Cutting-edge designs

Kim Vanyo of Khymanyo Studio, also in Saratoga Springs, will be featured in the more cutting-edge show Saturday night.

“I have a small ready-to-wear collection that I’ve marketed to boutiques and I’m slowly trying to build that part of the business up, but what I do do is add things and accessorize that line and make it runway worthy,” she said of the 10 looks she plans to showcase on the runway.

“I want to show what I’m doing,” she added. “Any artist that’s worth their weight can make beautiful things, but we want to make things that people want to wear.”

Frittelli said they appreciate Aldrich and his team taking the reins for the show.
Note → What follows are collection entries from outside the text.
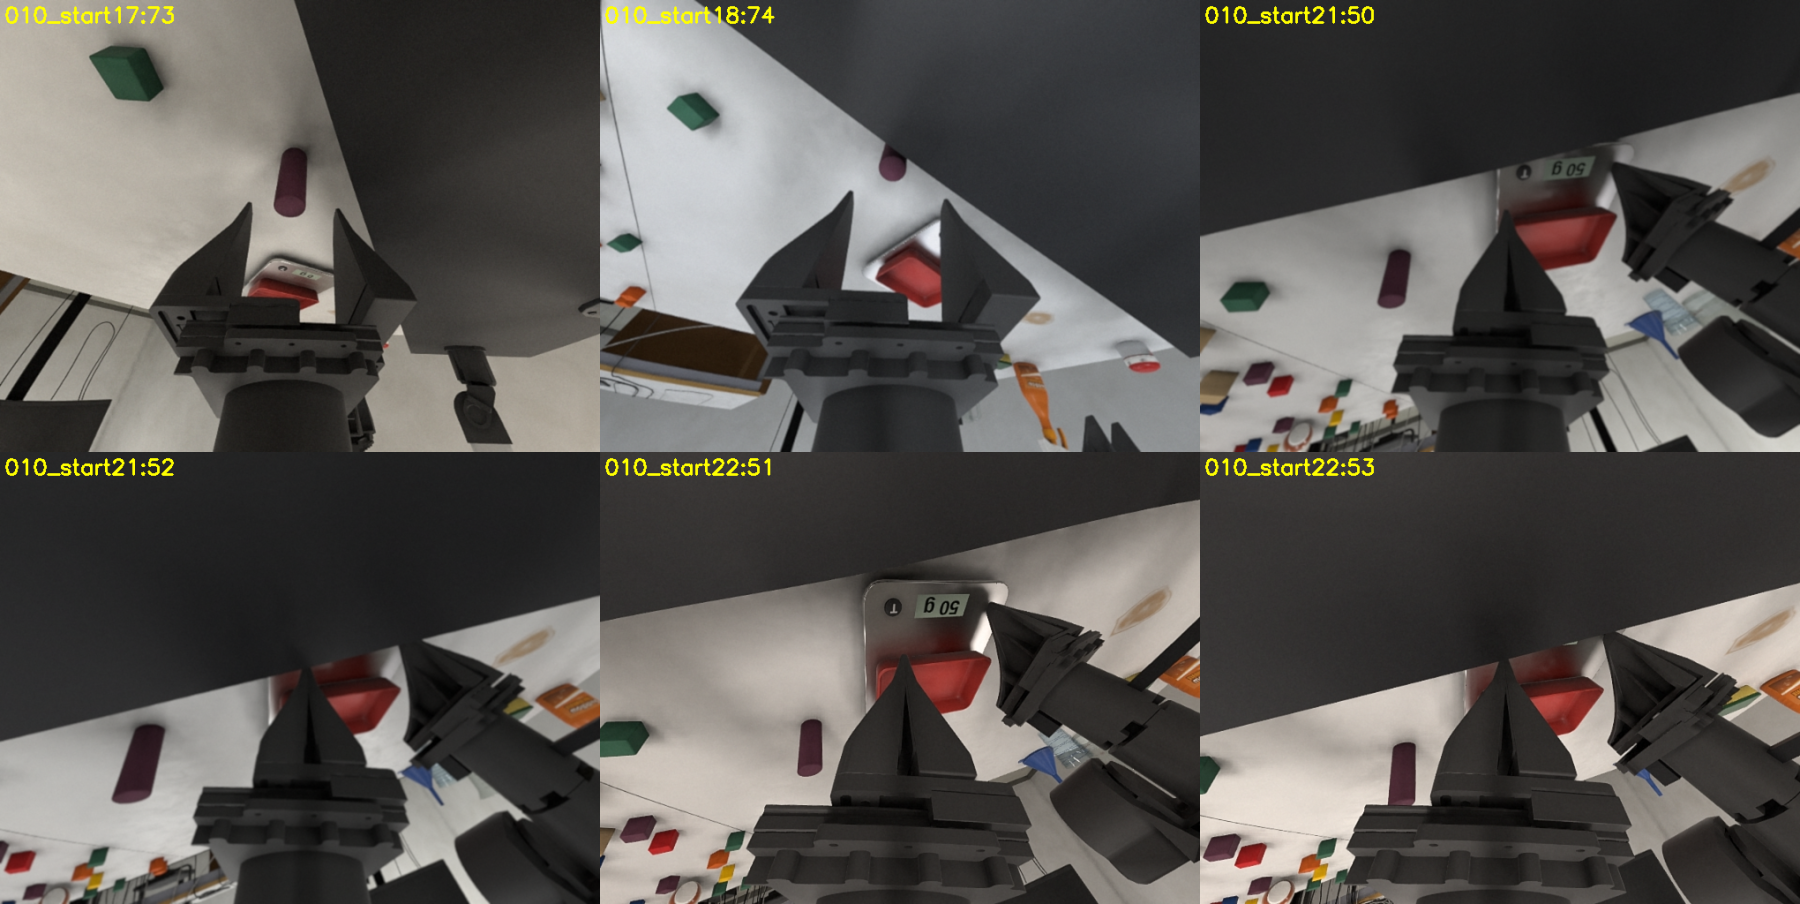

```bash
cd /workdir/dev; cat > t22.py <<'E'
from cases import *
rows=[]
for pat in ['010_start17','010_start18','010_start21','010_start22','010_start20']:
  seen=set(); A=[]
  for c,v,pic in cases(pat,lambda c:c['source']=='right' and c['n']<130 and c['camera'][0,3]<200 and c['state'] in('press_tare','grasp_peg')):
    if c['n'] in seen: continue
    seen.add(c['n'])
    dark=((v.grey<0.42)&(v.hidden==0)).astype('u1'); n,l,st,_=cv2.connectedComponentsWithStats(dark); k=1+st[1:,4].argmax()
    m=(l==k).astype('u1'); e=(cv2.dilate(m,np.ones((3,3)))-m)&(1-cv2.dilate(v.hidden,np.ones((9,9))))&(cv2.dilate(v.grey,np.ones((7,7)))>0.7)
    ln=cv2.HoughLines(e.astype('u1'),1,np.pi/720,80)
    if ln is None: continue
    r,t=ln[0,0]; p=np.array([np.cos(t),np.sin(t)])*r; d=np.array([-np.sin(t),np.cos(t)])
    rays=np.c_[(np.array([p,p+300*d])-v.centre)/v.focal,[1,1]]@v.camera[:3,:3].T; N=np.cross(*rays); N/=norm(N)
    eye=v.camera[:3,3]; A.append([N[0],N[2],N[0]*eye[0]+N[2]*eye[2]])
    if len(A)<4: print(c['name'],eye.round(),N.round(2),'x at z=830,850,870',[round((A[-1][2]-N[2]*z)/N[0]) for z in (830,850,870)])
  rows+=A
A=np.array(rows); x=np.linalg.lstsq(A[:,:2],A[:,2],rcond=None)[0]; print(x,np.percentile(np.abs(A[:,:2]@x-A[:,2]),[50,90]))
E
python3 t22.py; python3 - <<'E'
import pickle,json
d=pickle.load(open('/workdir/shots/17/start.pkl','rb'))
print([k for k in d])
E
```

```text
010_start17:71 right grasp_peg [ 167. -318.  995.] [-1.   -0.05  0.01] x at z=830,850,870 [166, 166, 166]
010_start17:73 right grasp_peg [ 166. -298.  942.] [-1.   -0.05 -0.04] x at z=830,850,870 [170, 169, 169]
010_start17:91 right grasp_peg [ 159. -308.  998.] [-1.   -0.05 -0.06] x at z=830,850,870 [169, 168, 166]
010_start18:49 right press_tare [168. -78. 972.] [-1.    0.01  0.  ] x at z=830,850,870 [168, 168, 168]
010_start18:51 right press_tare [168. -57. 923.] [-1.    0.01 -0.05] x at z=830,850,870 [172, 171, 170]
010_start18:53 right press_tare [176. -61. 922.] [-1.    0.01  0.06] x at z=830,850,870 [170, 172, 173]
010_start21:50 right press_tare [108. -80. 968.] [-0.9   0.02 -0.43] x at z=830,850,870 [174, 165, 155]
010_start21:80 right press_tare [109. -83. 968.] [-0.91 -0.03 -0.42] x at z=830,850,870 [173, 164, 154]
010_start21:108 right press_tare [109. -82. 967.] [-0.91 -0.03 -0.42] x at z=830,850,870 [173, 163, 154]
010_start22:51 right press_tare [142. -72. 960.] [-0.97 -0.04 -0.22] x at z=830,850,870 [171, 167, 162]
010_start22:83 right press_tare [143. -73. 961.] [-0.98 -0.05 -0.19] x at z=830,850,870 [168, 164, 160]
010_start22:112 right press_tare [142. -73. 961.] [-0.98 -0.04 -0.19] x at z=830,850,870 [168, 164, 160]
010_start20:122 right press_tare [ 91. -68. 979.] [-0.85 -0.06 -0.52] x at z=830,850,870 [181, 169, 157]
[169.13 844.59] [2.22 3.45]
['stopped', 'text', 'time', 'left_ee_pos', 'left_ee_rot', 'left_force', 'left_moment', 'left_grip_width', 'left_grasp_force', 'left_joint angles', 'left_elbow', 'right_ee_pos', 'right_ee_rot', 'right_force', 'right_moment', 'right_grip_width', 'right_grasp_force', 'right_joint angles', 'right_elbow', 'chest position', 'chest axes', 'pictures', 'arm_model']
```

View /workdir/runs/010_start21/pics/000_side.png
As co-owners of a business, she and Lockwood often have to juggle countless tasks at a time; this show offers them a chance to focus on the designs, she said.

They’ll be focusing on the work for the show in the coming weeks as they move into hyper-drive.

“We have a couple weeks,” said Frittelli. “It’s going to be crazy here.”

And that craziness will all be worth it, according to Frittelli, when the theatrical show begins.

“The lights go down and these men and women come out and it takes your breath away,” she said.

Additional events

Friday’s festivities include a VIP preview at the pop up shop starting at 6 p.m. This allows those with the VIP tickets an advance look at the designs before the runway shows, and a chance to meet the designers. Saturday VIP tickets are sold out; Sunday VIP tickets are still available. VIP tickets include a first or second row seat to that day’s show and admission to the sneak preview.